NEW DELHI: L’Inde est devenue la quatrième économie de la planète, devant le Japon, et les autorités espèrent qu'elle dépassera l’Allemagne d’ici trois ans, selon le bilan économique de fin d’année établi par le gouvernement.

La publication en 2026 des chiffres du produit intérieur brut (PIB) annuel viendront ou non confirmer officiellement ces prévisions.

"L’Inde fait partie des grandes économies affichant la croissance la plus rapide au monde et est bien placée pour maintenir cet élan", affirme la note économique.

"Avec un PIB évalué à 4.180 milliards de dollars (3.555 milliards d'euros), l’Inde a dépassé le Japon pour devenir la quatrième économie mondiale, et est sur le point de déloger l’Allemagne de la troisième place dans les 2,5 à 3 prochaines années, avec un PIB estimé à 7.300 milliards de dollars d’ici 2030".

Selon le Fonds monétaire international, ce n’est qu'en 2026 que l'Inde figurera à la quatrième place : il estime que son PIB atteindra alors 4,51 milliards de dollars, contre 4.460 milliards pour le Japon.  Les Etats-Unis, la Chine et l'Allemagne sont, dans cet ordre, les plus grandes économies au monde, selon le FMI.

Les prévisions optimistes de New Delhi interviennent dans un contexte économique compliqué pour le pays le plus peuplé de la planète, avec 1,4 milliard d'habitants.

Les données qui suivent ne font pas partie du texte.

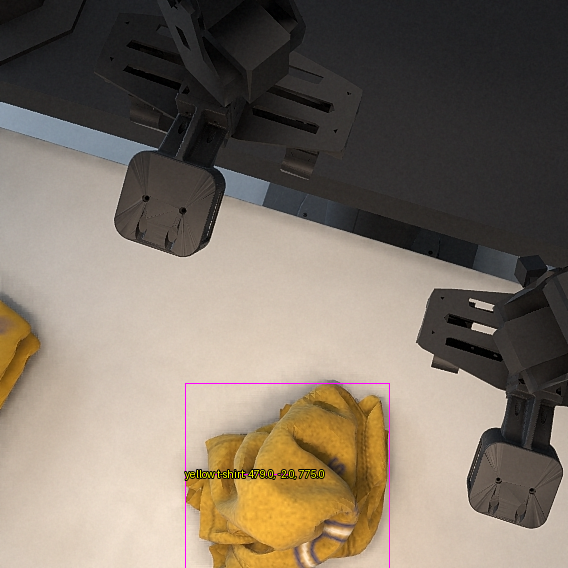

Fin août, Washington, le premier partenaire commercial du pays, a imposé une hausse de 50% des droits de douane sur les produits "made in India" arrivant aux Etats-Unis, en représailles à ses achats de pétrole russe.

La croissance continue reflète "la résilience de l’Inde face aux incertitudes persistantes (qui pèsent) sur le commerce international", estime le gouvernement.

Le PIB par habitant de l’Inde atteignait 2.694 dollars en 2024, selon les derniers chiffres de la Banque mondiale, soit douze fois moins que les 32.487 dollars du Japon et vingt fois moins que les 56.103 dollars de l’Allemagne.

Plus d’un quart des habitants de l’Inde ont entre 10 et 26 ans, selon les données gouvernementales, mais le taux de chômage des jeunes diplômés reste très élevé.

Le Premier ministre Narendra Modi a annoncé des allégements fiscaux et des réformes du droit du travail après que la croissance économique a atteint un plus bas en quatre ans, au cours de l'exercice annuel clos le 31 mars.

La roupie indienne a atteint un niveau historiquement bas face au dollar début décembre — après avoir chuté d’environ 5% en 2025 — en raison des notamment inquiétudes persistantes liées à l’absence d’accord commercial avec Washington.